Elsevier

Revue Neurologique

Volume 176, Issues 1–2, January–February 2020, Pages 10-19
Revue Neurologique

Mini Review
Neuropediatrics
Leukodystrophies and genetic leukoencephalopathies in children

https://doi.org/10.1016/j.neurol.2019.04.003Get rights and content

Abstract

Leukodystrophies and genetic leukoencephalopathies are a large group of genetic disorders affecting central nervous system white matter. They can begin at any age, however this study focuses on disorders beginning in childhood and adolescence. We discuss the recent definitions, classifications, and classic syndromes, as well as genetic progress in the field through the identification of new genes and several new genetic syndromes.

Introduction

Leukodystrophies (LD) and genetic leukoencephalopathies (LE) are heterogeneous orphan genetic diseases affecting mainly the CNS (central nervous system) white matter (WM). The incidence is rare, estimated between 1 per 50,000 and 1 per 7,600, respectively [1], [2], [3]. The inheritance mode depends on genetic etiology and can be autosomal recessive or dominant, X-kinked or mitochondrial. The predominant symptoms in these disorders are due to axonal suffering, leading to central motor symptoms associated, to a lesser extent, with cognitive and behavioral symptoms.

In the 1980s, LD were defined as progressive genetic disorders primarily affecting CNS myelin. Genetic LE were then defined as disorders predominantly affecting CNS WM, which do not require the primary abnormality of myelin or glial cells as the main mechanism [4], [5], [6].

The identification of LD was initially based on neuropathology, biochemical, and enzymatic markers.
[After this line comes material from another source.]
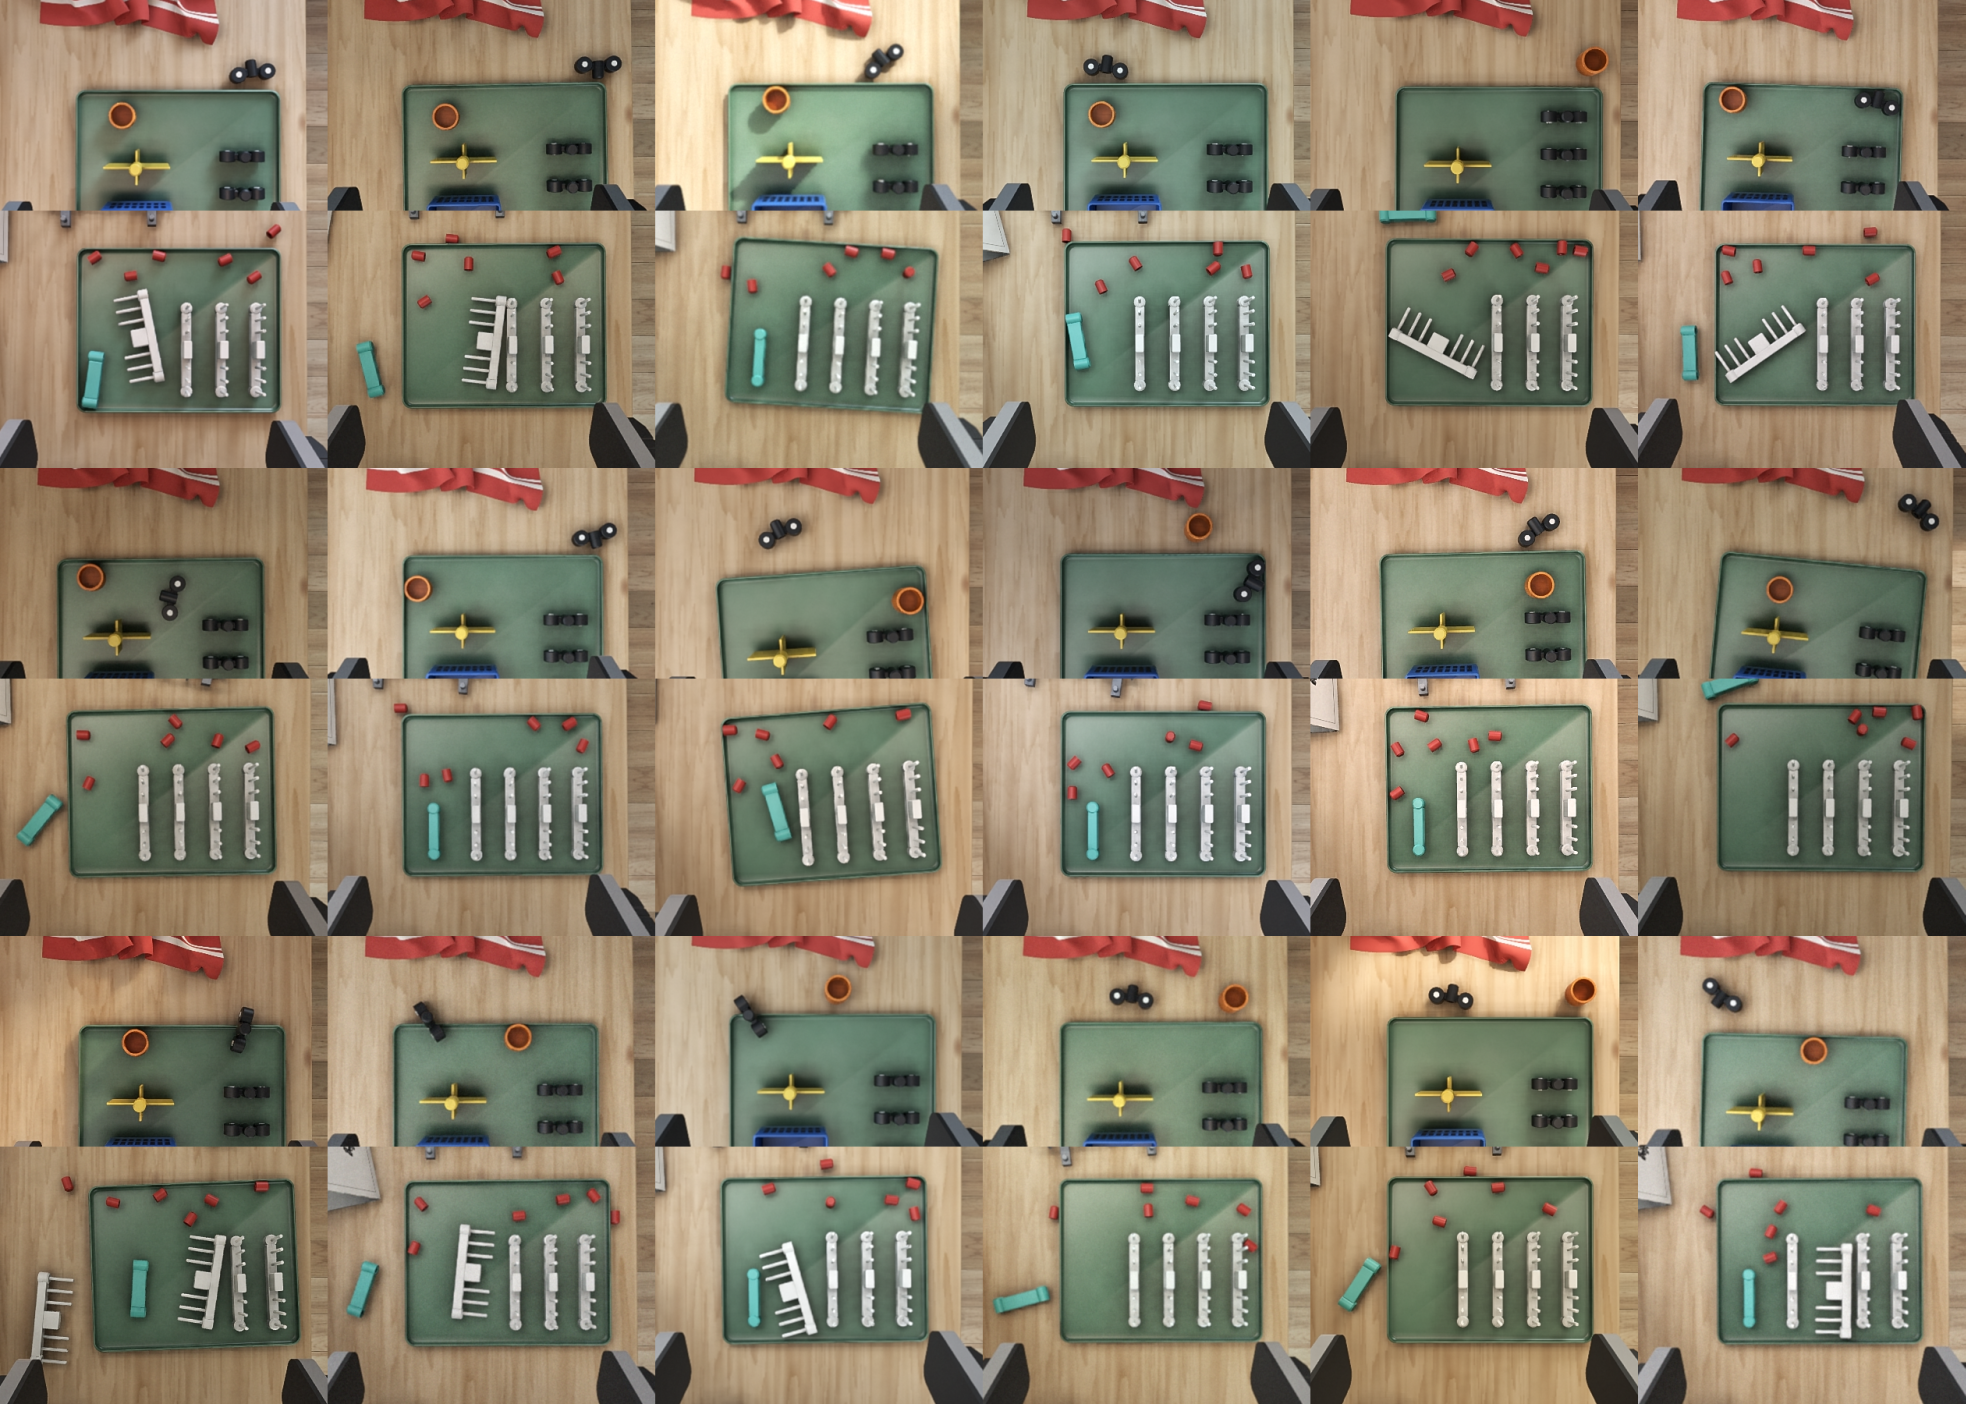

Much progress in diagnosis was made with the development of MRI in the 2000s. New syndromic entities were classified on clinical, electrophysiological, and radiological criteria. The MRI description of WM permitted the distinction of hypomyelination, when the disorder interferes with myelin formation, from demyelination, when a normal myelin is secondarily destroyed, including vacuolization, when cavitation appears in WM [7], [8], [9].

To date, this classification may be based on the cellular pathology mechanism [10], [11] or on the pathological pattern observed on MRI (hypo- or demyelination, WM swelling and/or myelin vacuolization, or leuko-vasculopathy). Many genes lead to a broad spectrum of phenotypes starting from infancy to adulthood. Diagnosis is difficult in several situations, as many genetic disorders other than primary CNS myelin diseases begin in infancy and may interfere with the myelination program. This can lead to severe hypomyelination, while disorders expressed after the active phase of myelination, including primary CNS myelin diseases, can induce an axonal degenerative disease without MRI abnormalities. The etiological approach is based on a combination of criteria using inheritance mode, age at first symptoms, neurological and extra-neurological symptoms, electrophysiology, brain MRI, and MR spectroscopy (MRS) [7], [12]. This approach combined with DNA high-throughput sequencing have led to the identification of new genetic disorders in the last two decades, although a genetic diagnosis remains unknown for a certain number of patients [9].

Section snippets

Recent definitions

A Delphi consensus of experts in 2015 redefined LD as “heritable disorders affecting CNS WM with or without peripheral nervous system (PNS) involvement, with primary myelin sheath or glial cell abnormalities,” whereas genetic LE were defined as heritable “disorders with significant, if not primary, WM abnormalities with strong evidence for a genetic primary neuronal, vascular, or systemic involvement” [10], [12]. This excludes acquired disorders affecting WM: non-genetic vascular,

Clinical aspects

LD in children mainly affects the motor system leading to delayed motor development or motor regression. Acute worsening occurs with certain LD, mainly with intercurrent illness. Motor symptoms include spasticity, dystonia, choreo-athetosis, tremor, cerebellar, or proprioceptive ataxia. Other neurological symptoms associated are autonomic dysfunction, macro/microcephaly, nystagmus, cranial nerves involvement, seizures, schooling regression, cognitive or neurobehavioral abnormalities.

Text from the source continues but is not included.